Washington Nationals
- Pitcher
- Born: January 6, 2003 (age 23) Coro, Falcón, Venezuela
- Bats: RightThrows: Right

MLB debut
- July 2, 2025, for the Washington Nationals

MLB statistics (through 2025 season)
- Win–loss record: 0–0
- Earned run average: 8.79
- Strikeouts: 10
- Stats at Baseball Reference

Teams
- Washington Nationals (2025);

= Andry Lara =

Venezuelan baseball player (born 2003)

Andry José Lara (born January 6, 2003) is a Venezuelan professional baseball pitcher in the Washington Nationals organization. He made his Major League Baseball (MLB) debut in 2025.

== Career ==
Lara trained at Zulia Academy as an amateur, overcoming knee problems as a youth and adding considerable velocity as he grew in strength. By age 16, his fastball could run up to 96 mph. MLB Pipeline considered him the sixteenth-best prospect in the 2019 international amateur free agent class and the best overall pitcher. The Washington Nationals signed Lara for a reported $1.25 million bonus on July 2, 2019. He was the Nationals' top-ranked international signee for the period. Lara did not appear for the organization in 2019, and did not play in a game in 2020 due to the cancellation of the minor league season because of the COVID-19 pandemic.

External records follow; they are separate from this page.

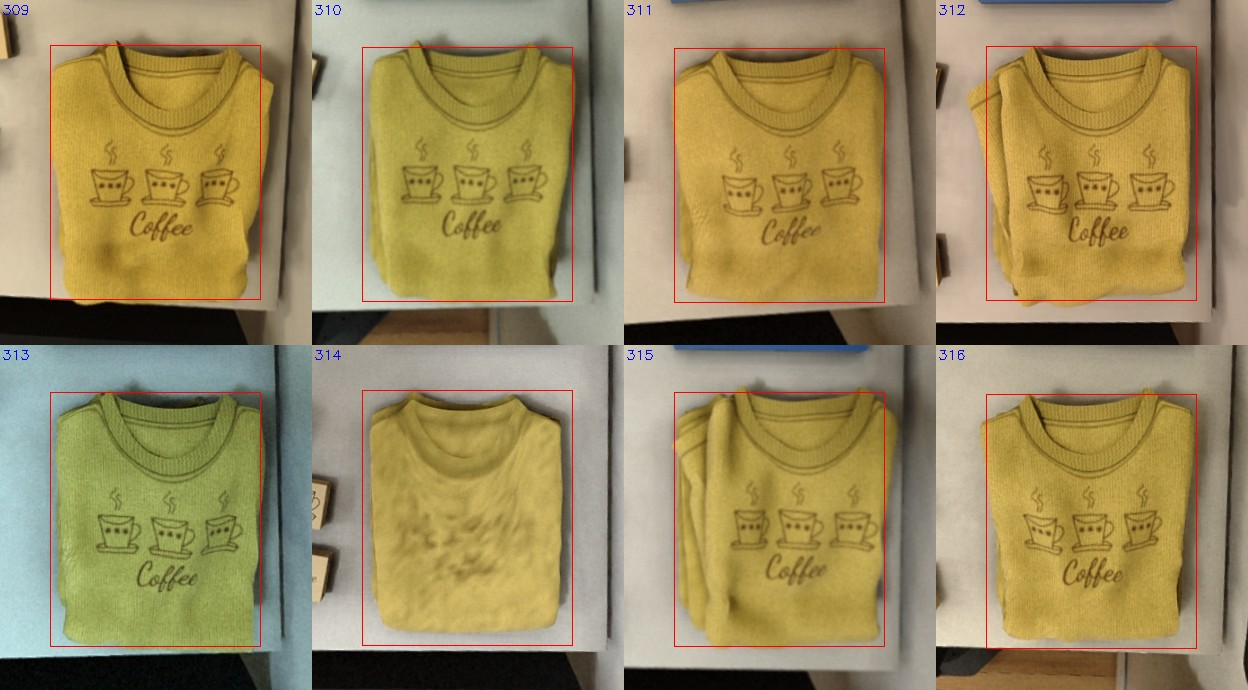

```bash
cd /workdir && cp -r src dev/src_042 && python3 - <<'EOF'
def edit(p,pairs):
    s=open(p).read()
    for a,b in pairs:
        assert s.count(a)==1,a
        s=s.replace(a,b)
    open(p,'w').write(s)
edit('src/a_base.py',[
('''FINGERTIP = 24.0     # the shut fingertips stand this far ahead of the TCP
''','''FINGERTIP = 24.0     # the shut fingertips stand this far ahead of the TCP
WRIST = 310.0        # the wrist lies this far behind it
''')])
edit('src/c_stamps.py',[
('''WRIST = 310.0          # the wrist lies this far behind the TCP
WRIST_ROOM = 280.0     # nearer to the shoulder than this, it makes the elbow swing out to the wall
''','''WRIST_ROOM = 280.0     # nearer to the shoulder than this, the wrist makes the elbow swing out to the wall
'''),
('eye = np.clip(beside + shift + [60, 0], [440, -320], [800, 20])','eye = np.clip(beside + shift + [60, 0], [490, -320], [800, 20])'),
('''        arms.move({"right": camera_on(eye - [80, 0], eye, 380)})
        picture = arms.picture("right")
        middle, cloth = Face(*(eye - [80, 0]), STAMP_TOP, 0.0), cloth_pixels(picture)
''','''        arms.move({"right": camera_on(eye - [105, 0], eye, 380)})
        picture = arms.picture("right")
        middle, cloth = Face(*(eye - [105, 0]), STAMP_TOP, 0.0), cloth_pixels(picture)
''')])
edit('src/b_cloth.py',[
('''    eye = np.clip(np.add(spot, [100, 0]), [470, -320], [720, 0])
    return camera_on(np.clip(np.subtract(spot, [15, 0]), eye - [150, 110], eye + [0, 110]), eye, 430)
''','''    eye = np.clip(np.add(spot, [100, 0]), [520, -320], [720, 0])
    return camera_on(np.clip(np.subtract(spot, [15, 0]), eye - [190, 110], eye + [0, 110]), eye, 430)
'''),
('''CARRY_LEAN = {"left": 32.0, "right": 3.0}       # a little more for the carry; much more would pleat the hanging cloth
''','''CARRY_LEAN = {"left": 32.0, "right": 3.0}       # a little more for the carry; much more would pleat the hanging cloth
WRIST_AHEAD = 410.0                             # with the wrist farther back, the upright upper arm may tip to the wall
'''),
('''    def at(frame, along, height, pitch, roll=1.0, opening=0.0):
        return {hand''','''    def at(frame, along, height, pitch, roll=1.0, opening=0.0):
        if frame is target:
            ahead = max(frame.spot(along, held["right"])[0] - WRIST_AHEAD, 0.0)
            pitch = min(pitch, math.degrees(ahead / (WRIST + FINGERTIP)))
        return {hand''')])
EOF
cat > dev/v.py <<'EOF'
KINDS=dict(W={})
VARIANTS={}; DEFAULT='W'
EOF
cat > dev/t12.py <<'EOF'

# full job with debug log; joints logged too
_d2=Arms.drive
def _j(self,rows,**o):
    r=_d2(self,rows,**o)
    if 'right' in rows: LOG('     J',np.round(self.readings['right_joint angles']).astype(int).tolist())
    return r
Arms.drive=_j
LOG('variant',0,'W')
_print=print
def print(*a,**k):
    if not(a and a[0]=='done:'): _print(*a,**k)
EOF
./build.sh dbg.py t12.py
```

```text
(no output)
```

In 2021, Lara made his professional debut, advancing during the minor league season from the rookie–level Florida Complex League Nationals to the Low–A Fredericksburg Nationals while appearing primarily as a starting pitcher.

Lara made 23 starts for Single-A Fredericksburg in 2022, compiling a 3-8 record and 5.51 ERA with 105 strikeouts across 101 1/3 innings pitched. He spent the 2023 season with the High-A Wilmington Blue Rocks. In 23 starts for the team, Lara registered a 6-8 record and 4.58 ERA with 66 strikeouts across 98 1/3 innings pitched.

Lara spent the 2024 campaign with Wilmington and the Double–A Harrisburg Senators, compiling an 11–11 record and 3.34 ERA with 132 strikeouts across 134 2/3 innings pitched over 25 starts. On November 19, 2024, the Nationals added Lara to their 40-man roster to protect him from the Rule 5 draft.

Lara was optioned to the Triple-A Rochester Red Wings to begin the 2025 season. On April 20, 2025, Lara was promoted to the major leagues for the first time as the 27th man for Washington's doubleheader against the Colorado Rockies. He did not appear in either game and was optioned back to Rochester to the following day, becoming a phantom ballplayer. On July 2, Lara was promoted to the major leagues for a second time and made his major league debut. In nine appearances for Washington, he struggled to an 8.79 ERA with 10 strikeouts across 14 1/3 innings pitched.

On January 20, 2026, Lara was designated for assignment by the Nationals following the acquisition of Mickey Gasper. He cleared waivers and was sent outright to Rochester on January 27.

== Pitching profile ==
Lara is right-handed and was described by MLB Pipeline at the time of his signing as a potential future frontline starter. Along with a two-seam fastball that sits in the mid-90s, Lara throws a breaking ball and a changeup.